UPDATE: Frank Kerr Ready For Action On The Box

Photo by Jerry Jordan/Kickin' the Tires

By Jerry Jordan, Editor

BRISTOL, Tenn. – Less than 24-hours after being injured when the No. 72 car fell off the jack and pinned him underneath as he was looking under the frontend, crew chief Frank Kerr is back at the track and ready to lead Cole Whitt in tonight’ s Bass Pro Shops NRA Night Race.

“I guess the old saying, if you’re going to be dumb you better be tough, right,” Kerr said, trying not to laugh too hard as he explained how he was hurt during the first practice session at Bristol Motor Speedway on Friday. “Basically, there was 20 to 25 minutes left to go in practice and we were making a change. The left side of the car went up in the air and they were getting the jack stand under there and I thought it was under by then. But they had to hit the jack again to get it up and the jack rolled and the car landed on top of me.”

Although he was taken to the hospital he wanted to come back for qualifying later that night, said Cole Whitt, who told him to take it easy.

“He is a tough old bird, I will tell you that,” Whitt said. “I knew he wanted to come back even for qualifying and I texted between practices and said, ‘dude, you need to just chill or lay down. You’re one of the toughest people I know.’”

Kerr said it really was his plan to return to the track Friday night but his daughter stepped in. He said she drove up to the track after taking off early from work to help him.

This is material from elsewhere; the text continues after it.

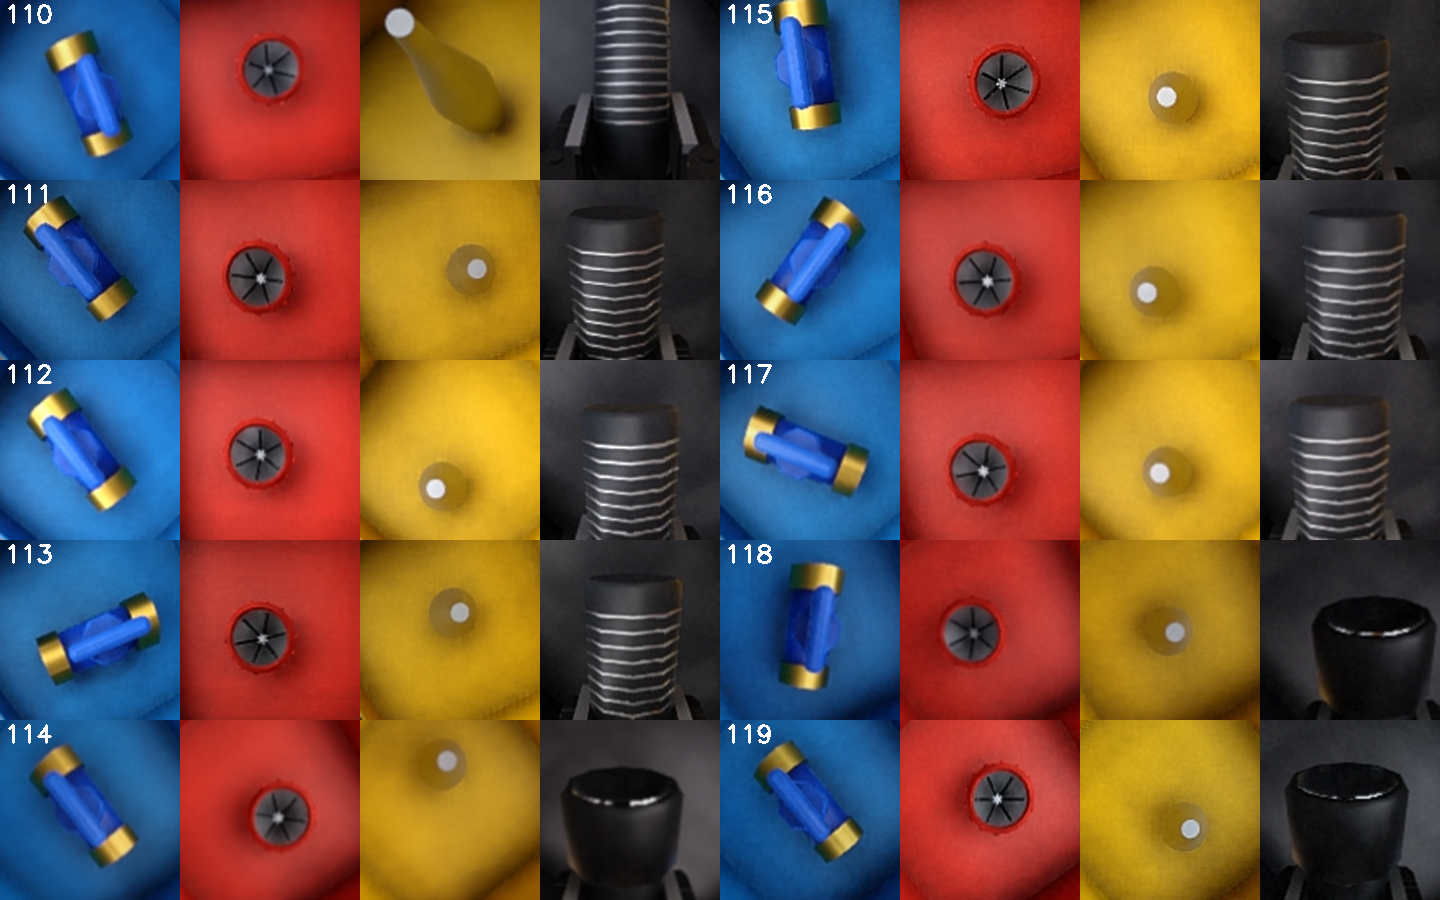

She sat in the back of the conference room of the hauler as Kerr fielded media interviews – arm in a sling – trying to relax.

“I was trying to do, but my daughter over there wouldn’t let me,” he said. “I bruised my sternum, my ribs. They’re really sore. But I broke my scapula. Really nothing you can do for it, but keep it still for a while, endure the pain and go on.

“I didn’t realize – right in the middle of my back I got this pain and here the radio clip was still clipped onto my back and digging in.”

Being an old school racer in the Sprint Car divisions, Kerr has seen his share of injuries throughout his lifetime. Along the way to 250 race wins as a driver before turning crew chief, he’d pretty much broken everything that’s hurting him now. He said he just hopes other teams will take note from a safety aspect.

“All these things that we’re talking about I’ve broke before,” Kerr said. “It’s happened before, so it’s bad but as a team we need to learn from it and I hope other teams learn from it also. Accidents can happen in a hurry.”